De mocinha compreensiva a uma mestra da enganação, Portman encarna uma personagem que se adapta completamente para extrair o melhor de cada situação. Uma verdadeira camaleoa que mostra toda a versatilidade da atriz. Presente na grande maioria das cenas, Portman consegue ao mesmo tempo desaparecer entre o cenário, mascarando a sua presença, e roubar os holofotes, demonstrando uma química orgânica com quem quer que seja. 

Mesmo nos momentos em que não tem com quem contracenar, existe uma troca intrigante com o público, como se fossem seus confidentes.
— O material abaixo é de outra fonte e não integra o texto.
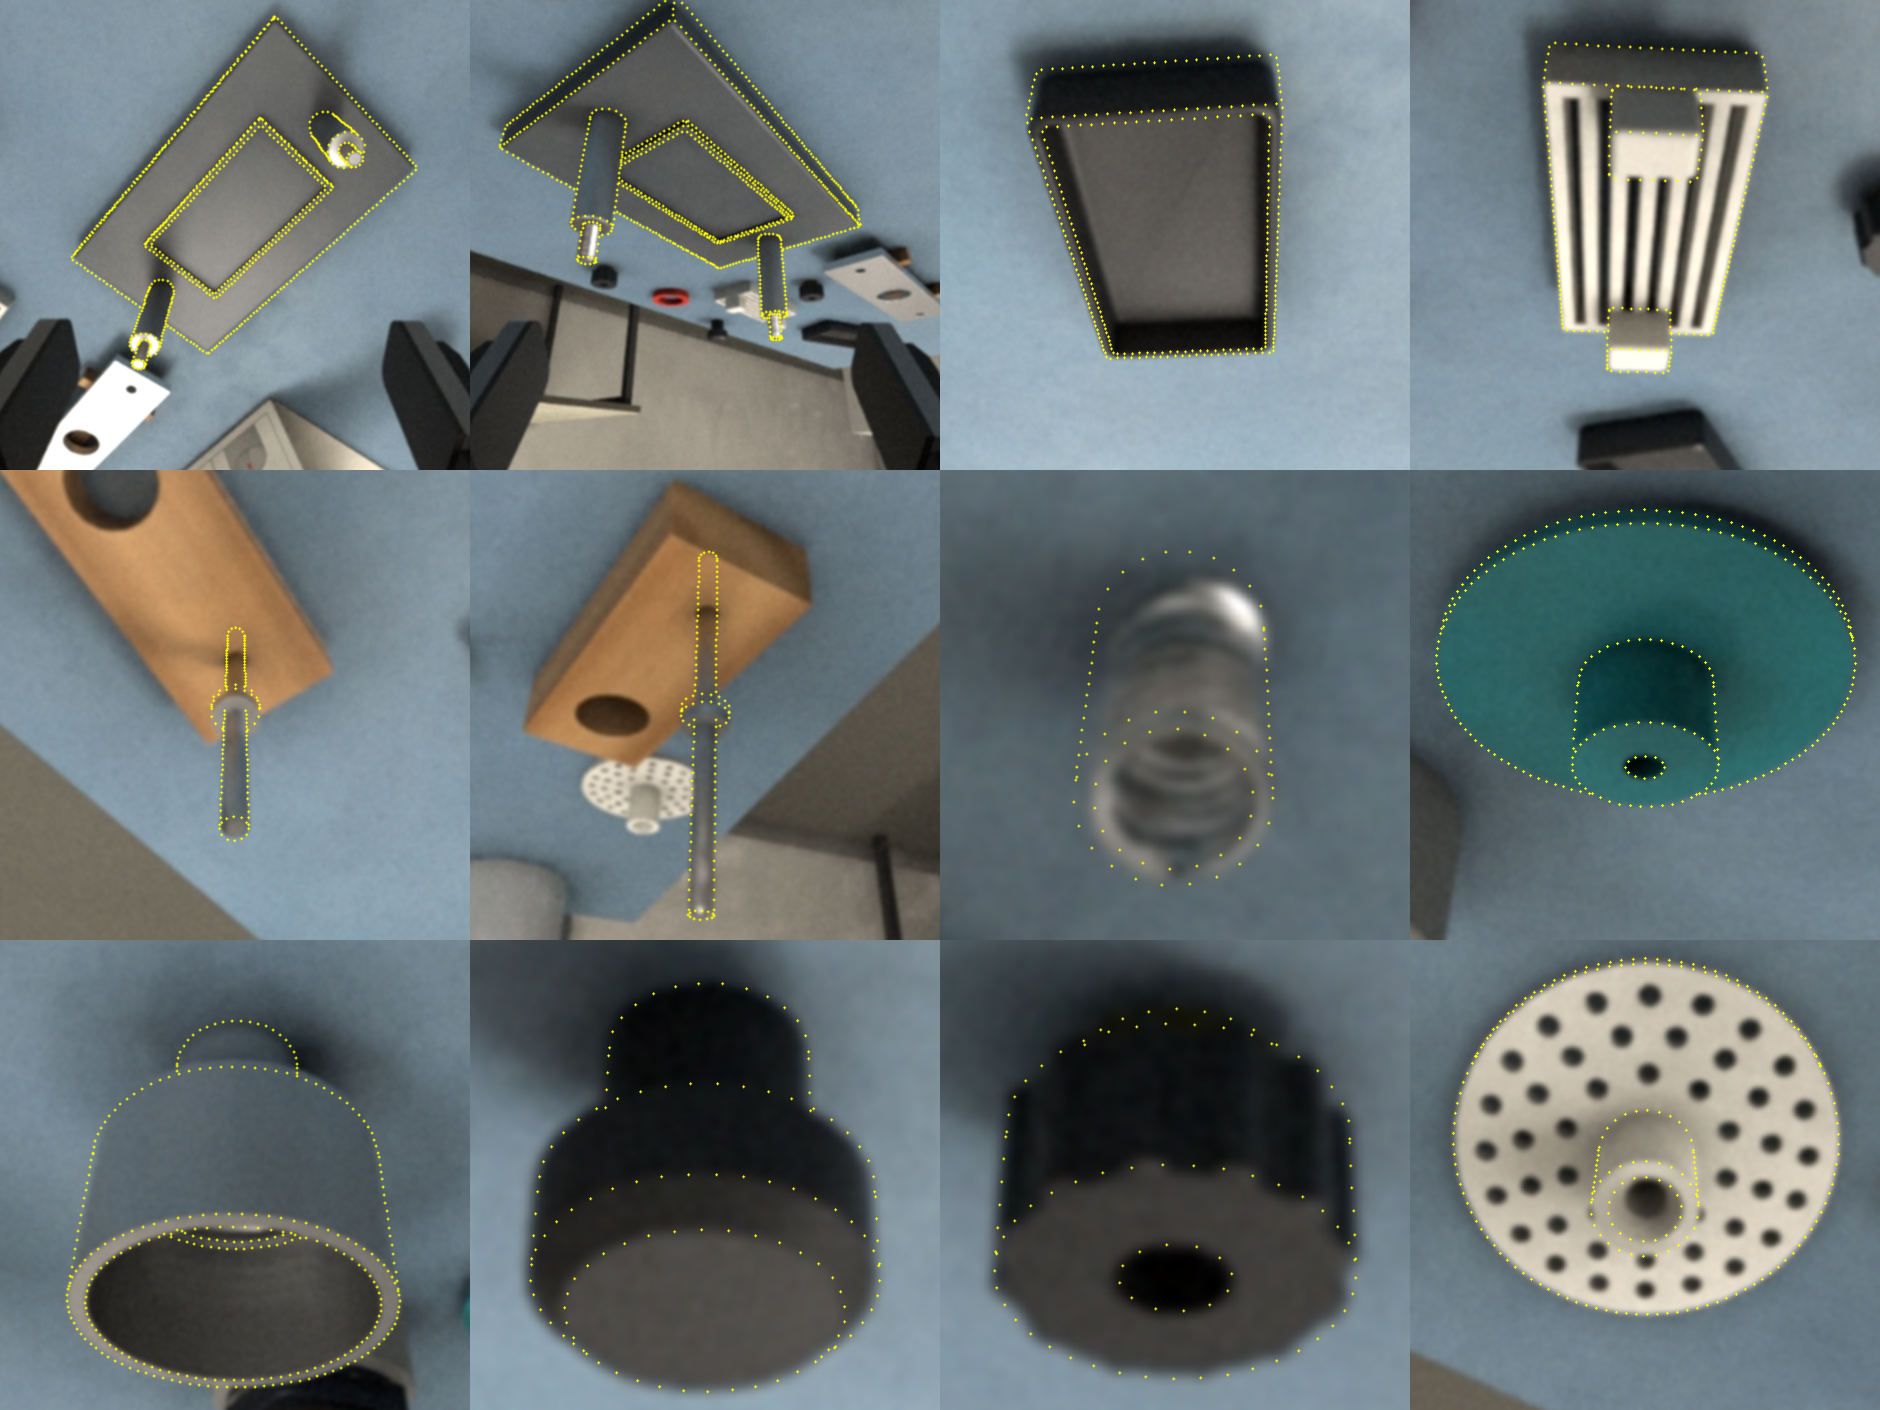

Impressiona a maneira como incorpora sutilmente os trejeitos de Julianne Moore, borrando a noção de identidade de sua própria personagem. Definitivamente uma atuação com potencial de chamar a atenção da Academia para uma possível nomeação ao Oscar 2024.

Ousando mergulhar de cabeça no lado mais pútrido de um crime sórdido, Segredos de Um Escândalo consegue levantar discussões que costumam ser esquecidas, como o drama dos jovens garotos que muitas vezes sequer entendem que são vítimas de um abuso. Sem pesar o tom ou deixar de lado o desconforto inevitável deste assunto, Haynes constrói um suspense viciante e incômodo que brilha com a atuação formidável de Natalie Portman e Julianne Moore.

Nota: 5/5

Segredos de Um Escândalo chega aos cinemas brasileiros em 18 de janeiro de 2024.